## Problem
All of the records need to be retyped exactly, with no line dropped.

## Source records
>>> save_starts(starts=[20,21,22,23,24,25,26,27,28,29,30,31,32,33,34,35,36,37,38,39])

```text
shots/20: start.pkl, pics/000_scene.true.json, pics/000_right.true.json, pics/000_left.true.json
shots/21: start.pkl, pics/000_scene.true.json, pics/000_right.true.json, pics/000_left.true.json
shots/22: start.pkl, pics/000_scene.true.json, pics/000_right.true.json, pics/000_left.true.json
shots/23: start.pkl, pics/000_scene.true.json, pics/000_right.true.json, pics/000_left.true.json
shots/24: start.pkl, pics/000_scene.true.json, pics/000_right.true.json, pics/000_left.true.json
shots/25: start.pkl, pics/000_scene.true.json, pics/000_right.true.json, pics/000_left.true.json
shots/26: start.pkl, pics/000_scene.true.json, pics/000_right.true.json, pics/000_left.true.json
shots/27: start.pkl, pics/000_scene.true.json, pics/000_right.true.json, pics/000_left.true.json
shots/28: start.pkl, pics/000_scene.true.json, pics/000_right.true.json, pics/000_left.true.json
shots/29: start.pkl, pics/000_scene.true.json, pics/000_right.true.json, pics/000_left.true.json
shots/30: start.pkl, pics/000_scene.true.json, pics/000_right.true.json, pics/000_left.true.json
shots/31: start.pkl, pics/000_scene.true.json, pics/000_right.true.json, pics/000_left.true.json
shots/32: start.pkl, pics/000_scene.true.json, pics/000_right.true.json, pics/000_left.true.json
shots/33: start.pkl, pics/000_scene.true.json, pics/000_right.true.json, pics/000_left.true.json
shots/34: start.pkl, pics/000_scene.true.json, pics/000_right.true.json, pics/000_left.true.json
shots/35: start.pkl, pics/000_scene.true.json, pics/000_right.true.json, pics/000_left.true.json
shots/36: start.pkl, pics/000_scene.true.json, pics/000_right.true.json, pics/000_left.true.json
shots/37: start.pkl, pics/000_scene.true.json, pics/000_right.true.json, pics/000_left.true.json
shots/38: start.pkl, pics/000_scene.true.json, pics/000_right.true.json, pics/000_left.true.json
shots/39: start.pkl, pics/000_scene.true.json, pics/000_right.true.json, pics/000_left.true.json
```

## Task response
>>> save_starts(starts=[20,21,22,23,24,25,26,27,28,29,30,31,32,33,34,35,36,37,38,39])

```text
shots/20: start.pkl, pics/000_scene.true.json, pics/000_right.true.json, pics/000_left.true.json
shots/21: start.pkl, pics/000_scene.true.json, pics/000_right.true.json, pics/000_left.true.json
shots/22: start.pkl, pics/000_scene.true.json, pics/000_right.true.json, pics/000_left.true.json
shots/23: start.pkl, pics/000_scene.true.json, pics/000_right.true.json, pics/000_left.true.json
shots/24: start.pkl, pics/000_scene.true.json, pics/000_right.true.json, pics/000_left.true.json
shots/25: start.pkl, pics/000_scene.true.json, pics/000_right.true.json, pics/000_left.true.json
shots/26: start.pkl, pics/000_scene.true.json, pics/000_right.true.json, pics/000_left.true.json
shots/27: start.pkl, pics/000_scene.true.json, pics/000_right.true.json, pics/000_left.true.json
shots/28: start.pkl, pics/000_scene.true.json, pics/000_right.true.json, pics/000_left.true.json
shots/29: start.pkl, pics/000_scene.true.json, pics/000_right.true.json, pics/000_left.true.json
shots/30: start.pkl, pics/000_scene.true.json, pics/000_right.true.json, pics/000_left.true.json
shots/31: start.pkl, pics/000_scene.true.json, pics/000_right.true.json, pics/000_left.true.json
shots/32: start.pkl, pics/000_scene.true.json, pics/000_right.true.json, pics/000_left.true.json
shots/33: start.pkl, pics/000_scene.true.json, pics/000_right.true.json, pics/000_left.true.json
shots/34: start.pkl, pics/000_scene.true.json, pics/000_right.true.json, pics/000_left.true.json
shots/35: start.pkl, pics/000_scene.true.json, pics/000_right.true.json, pics/000_left.true.json
shots/36: start.pkl, pics/000_scene.true.json, pics/000_right.true.json, pics/000_left.true.json
shots/37: start.pkl, pics/000_scene.true.json, pics/000_right.true.json, pics/000_left.true.json
shots/38: start.pkl, pics/000_scene.true.json, pics/000_right.true.json, pics/000_left.true.json
shots/39: start.pkl, pics/000_scene.true.json, pics/000_right.true.json, pics/000_left.true.json
```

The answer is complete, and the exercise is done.